The authors’ hybrid method is based on the use of recorded data from the case study building and additional data obtained by simulations using the physical model. In that way, more data is available and can be used to train and validate the data-driven model for the building energy consumption predictions. The authors paid particular attention to the behavior of the building's occupants and their use of the terminal units, lighting, and electronic equipment in the building to create scenarios beyond the historical experiences.

The paper must be improved by taking into account the following remarks referred to the authors.

The abstract is not clear enough and needs to be reformulated. It is necessary to emphasize more clearly that three scenarios of the use of the building and its equipment, which are not included in the historical data, were considered and to describe them briefly. 

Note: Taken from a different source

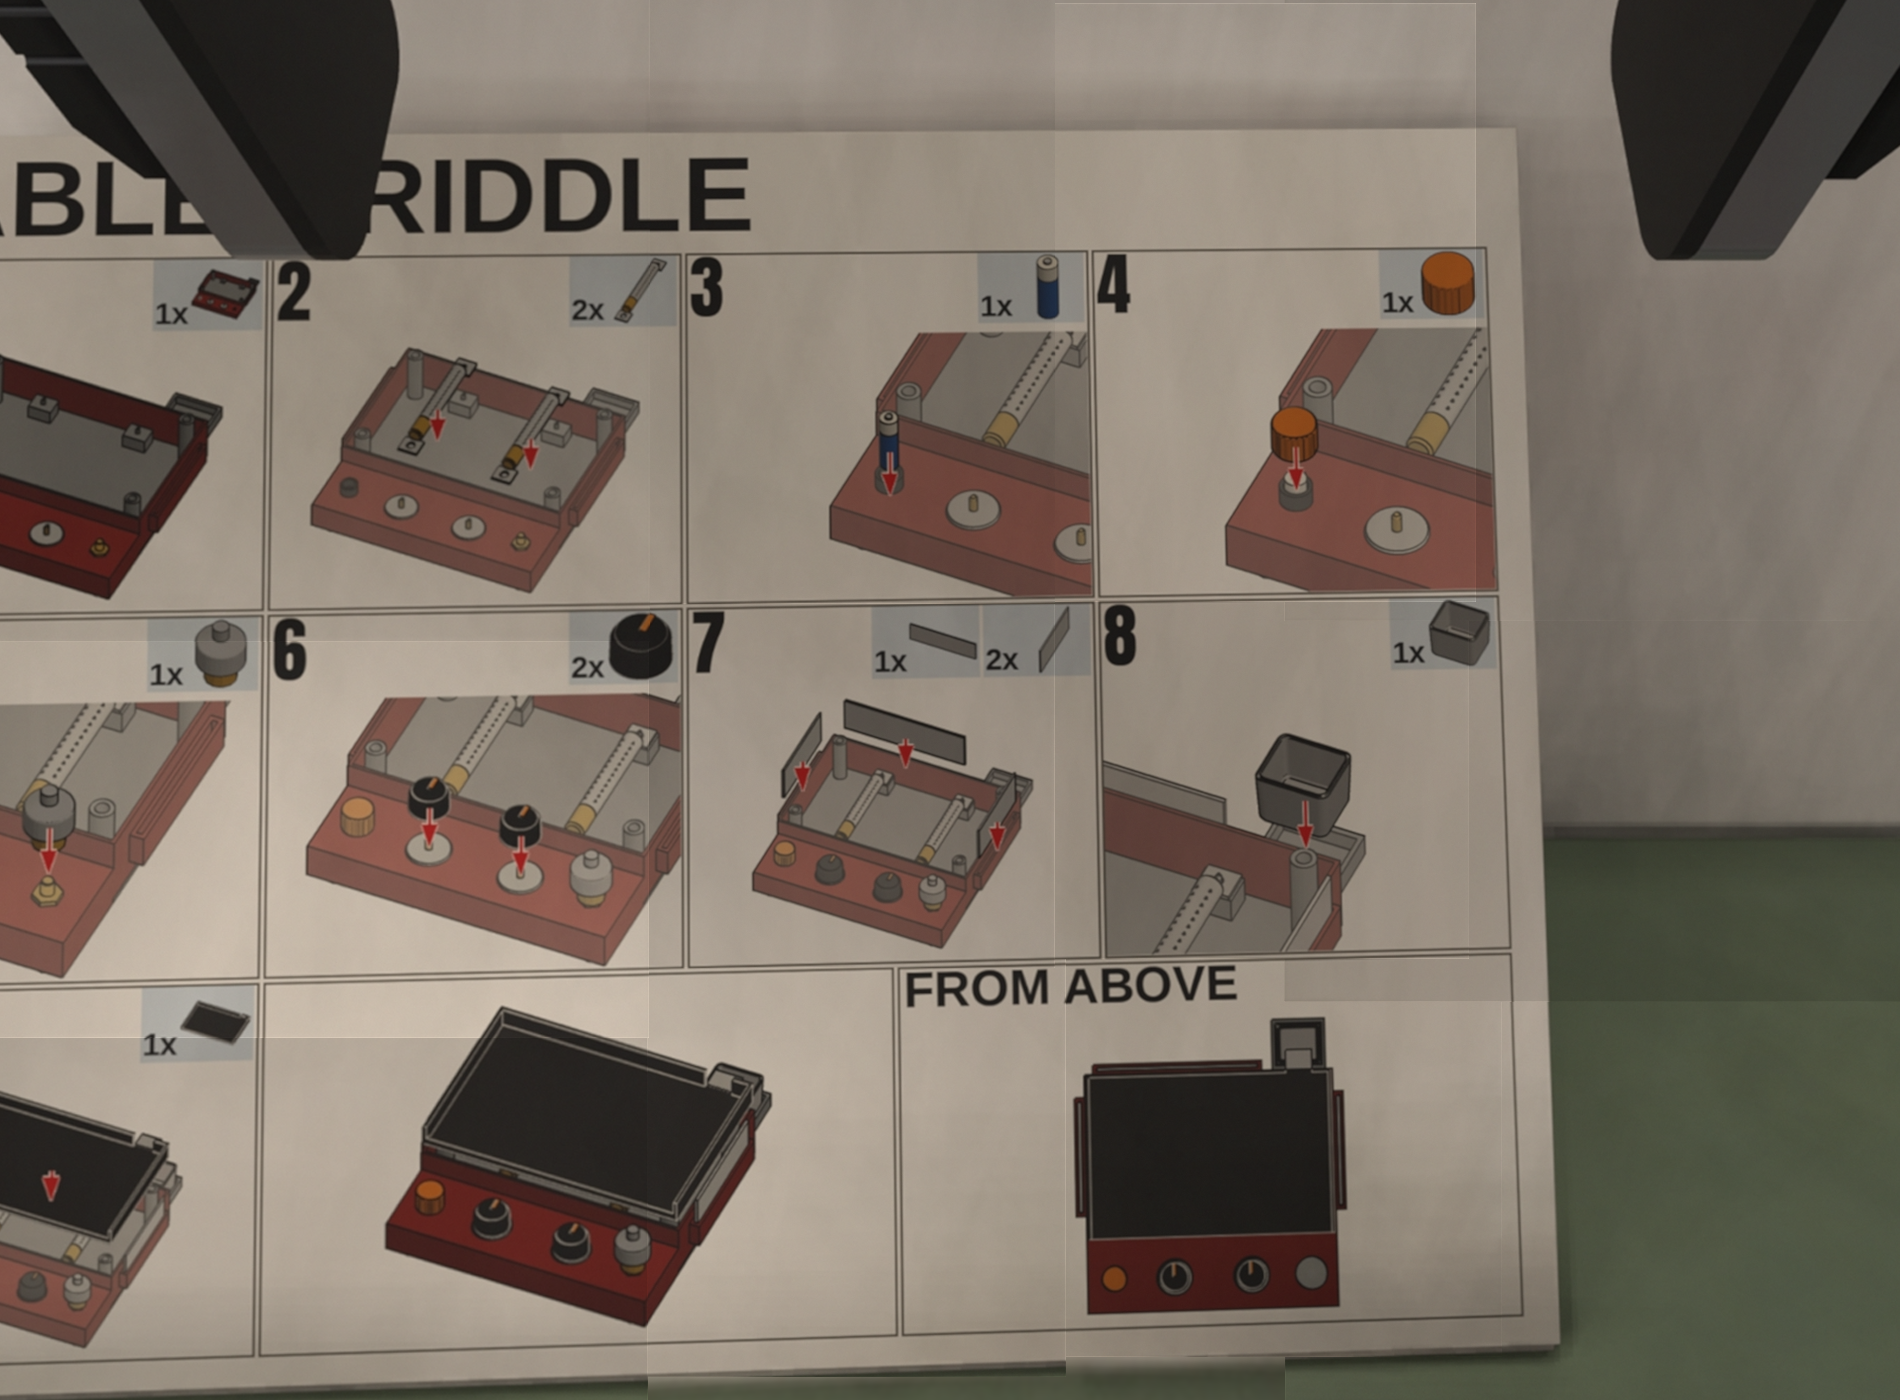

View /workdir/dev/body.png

The authors should check that all the abbreviations, symbols, and parameters are well predefined in the text or included in the nomenclature table. Since the nomenclature table is present, I suggest writing all the symbols (together with the measurement units) in that table.

The authors should avoid writing heading after heading with nothing in between. The headings should be either merged or a small paragraph should be provided in between.

The authors should check that all the references are cited and managed using the journal reference style.

Lines 43 and 44: I quote: “Meanwhile, the classical physical model method has been effectively developed due to its benefits in certain application circumstances (Bourdeau et al., 2019).”. Those “certain application circumstances” should be explained in more detail.

Line 54: A sentence is missing explaining why there is a lack of data (what is the cause of that situation).

Lines 96 and 97: The authors should name the studies that combine data augmentation and occupancy behavior data and clearly explain their own contribution in comparison to those studies. 

Line 126 and the paragraph dedicated to the data augmentation procedure: The analyzed scenarios are not clearly defined in that part of the text. The scenarios become clear only later in the text. The scenarios should be clearly defined already in step 2. Consider reorganization of the manuscript.

Line 145: The authors should take attention to write correctly the name of the commercial software used. The name of the software producer should also be written.

Line 202: I suggest using the title “Case Study” or similar.

Table 2.: The measurement units of the parameters written in the last two rows are not clear enough. The last three rows of the table should be reorganized.

Fig. 3.: The colors are too similar (if not identical). Different colors must be used.

Line 283, the section entitled “Air conditioning system parameters”: If fan coil units are used in the building, the fans in them usually have three rotational speeds that can be engaged manually or automatically. The units do not usually consume the same amount of electrical energy during the operational time. Some information about the units control strategy should be given.

It would be better to use the term "HVAC System" instead of "Air Conditioning System".

Please use the correct mathematical symbol for the multiplication operation.

Line 294: Some measurement units are missing (for the temperatures at least)

Line 348: Check the sentence. 

Fig. 8. The time scale in the charts is different from the previous cases (0-23 instead of 1-24 as in Figures 3 and 7). The time scale should be equal in all the charts. The chart for case “c” has different units at the vertical axes from the charts for the rest of the cases.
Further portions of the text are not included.